The commission's findings released in March broadly aligned with previous reporting by The Associated Press. The AP investigations, which were also documented by Frontline (PBS), detailed how South Korea's government, Western countries and adoption agencies worked in tandem to supply some 200,000 Korean children to parents overseas, despite years of evidence that many were being procured through questionable or outright unscrupulous means.
Military governments implemented special laws aimed at promoting foreign adoptions, removing judicial oversight and granting vast powers to private agencies, which bypassed proper child relinquishment practices while shipping thousands of children to the West every year. Western nations ignored these problems and sometimes pressured South Korea to keep the kids coming as they focused on satisfying their huge domestic demands for babies.
South Korea’s government has never acknowledged direct responsibility for issues related to past adoptions and has so far not responded to the commission’s recommendation to issue an official apology.

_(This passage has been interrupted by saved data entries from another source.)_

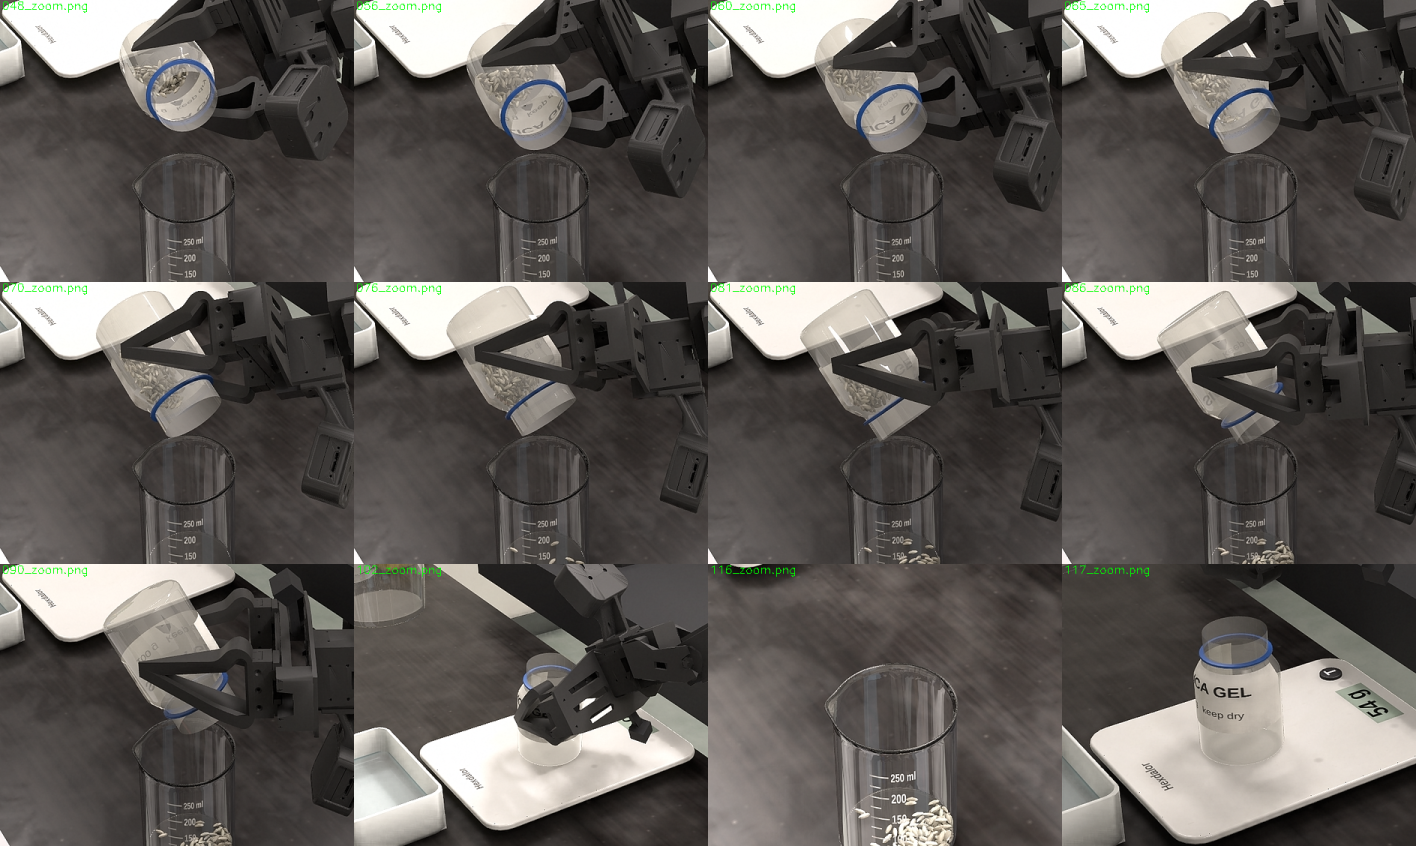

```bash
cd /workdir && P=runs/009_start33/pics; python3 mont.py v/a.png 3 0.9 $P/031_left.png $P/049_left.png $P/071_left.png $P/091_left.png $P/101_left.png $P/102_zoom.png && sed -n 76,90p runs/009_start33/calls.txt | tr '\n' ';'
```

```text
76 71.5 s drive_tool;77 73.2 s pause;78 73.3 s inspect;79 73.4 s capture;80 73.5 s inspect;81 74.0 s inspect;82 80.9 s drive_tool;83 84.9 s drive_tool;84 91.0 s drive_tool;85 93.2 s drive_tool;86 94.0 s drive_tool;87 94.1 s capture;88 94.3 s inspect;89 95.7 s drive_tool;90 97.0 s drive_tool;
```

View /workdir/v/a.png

Korean efforts to investigate past human rights violations
Modeled after the South African commission established in the 1990s to expose apartheid-era injustices, South Korea originally launched the Truth and Reconciliation Commission in 2006 to investigate past human rights violations. That ended its work in 2010.
Following the passing of a law that allowed for more investigations, the commission was relaunched in December 2020 under South Korea's former liberal government, with a focus on cases that occurred during the country's military dictatorships from the 1960s to 1980s.
Foreign adoptions were a major subject of the second commission, along with the atrocities at Brothers Home, a government-funded facility in Busan that kidnapped, abused and enslaved thousands of children and adults deemed as vagrants for decades until the 1980s.
In January, the commission confirmed at least 31 cases in which children from Brothers Home were adopted abroad, which came years after The AP exposed adoptions from the facility as part of a vast, profit-driven operation.